Sigmar Gabriel verteidigt Pegida: Das Recht auf Dummheit

Pegida gehöre „ganz offensichtlich“ zu Deutschland, verkündet der SPD-Chef. Berliner Politiker und Journalisten hätten ein gestörtes Verhältnis zur Realität.

Wer hat hier eigentlich ein „leicht gestörtes Verhältnis zur Realität“? Sigmar Gabriel oder Berliner Politiker und Journalisten Bild: ap

BERLIN afp | SPD-Chef Sigmar Gabriel hat nach der Spaltung der Pegida-Bewegung eindringlich davor gewarnt, einfach zur Tagesordnung überzugehen. „Wir sollten nicht glauben, bloß weil der Spuk auf den Straßen abnimmt, hätten sich die Probleme von selbst erledigt“, sagte der Vizekanzler laut Vorabmeldung vom Mittwoch in einem Interview mit dem Magazin Stern.
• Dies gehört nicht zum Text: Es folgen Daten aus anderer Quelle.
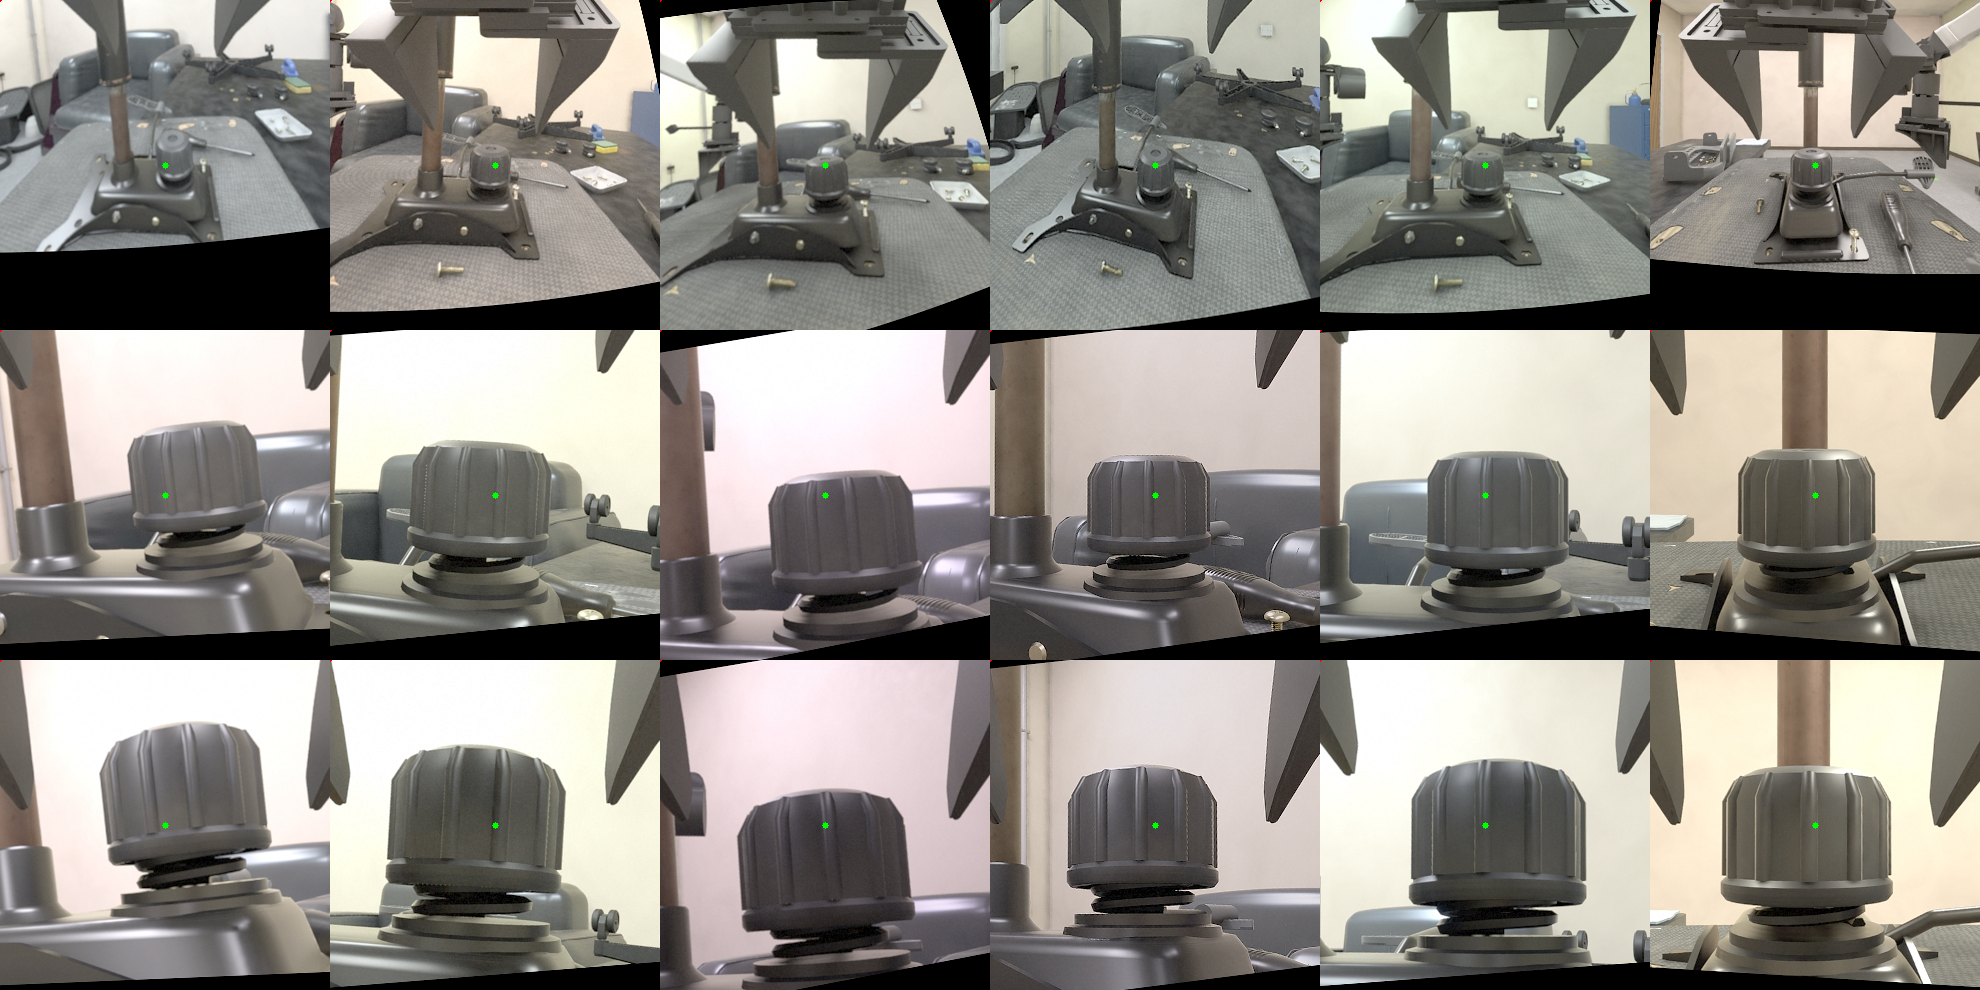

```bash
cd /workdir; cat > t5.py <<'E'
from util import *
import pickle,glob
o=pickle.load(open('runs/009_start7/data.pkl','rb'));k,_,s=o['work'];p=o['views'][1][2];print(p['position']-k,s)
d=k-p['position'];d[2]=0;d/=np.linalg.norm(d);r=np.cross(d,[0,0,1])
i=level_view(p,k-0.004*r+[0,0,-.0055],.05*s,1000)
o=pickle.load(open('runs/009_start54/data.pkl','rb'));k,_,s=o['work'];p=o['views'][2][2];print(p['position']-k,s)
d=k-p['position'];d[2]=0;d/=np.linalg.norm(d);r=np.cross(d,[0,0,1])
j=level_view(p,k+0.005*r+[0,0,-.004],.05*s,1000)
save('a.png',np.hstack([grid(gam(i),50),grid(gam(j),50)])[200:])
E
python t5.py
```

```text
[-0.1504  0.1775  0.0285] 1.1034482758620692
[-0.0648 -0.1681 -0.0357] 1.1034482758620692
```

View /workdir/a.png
Schließlich dächten die Menschen „ja nicht plötzlich anders. „Ihr Treibstoff ist immer noch da: Wut, Angst, Verunsicherung, mitunter auch Ausländerhass“, warnte Gabriel.

Auf die Frage, ob Pegida zu Deutschland gehöre, antwortete der SPD-Politiker: „Ganz offensichtlich.“ „Egal ob es einem gefällt oder nicht“ gebe es ein „demokratisches Recht darauf, rechts zu sein oder deutschnational„ oder sogar „Dummheiten zu verbreiten“.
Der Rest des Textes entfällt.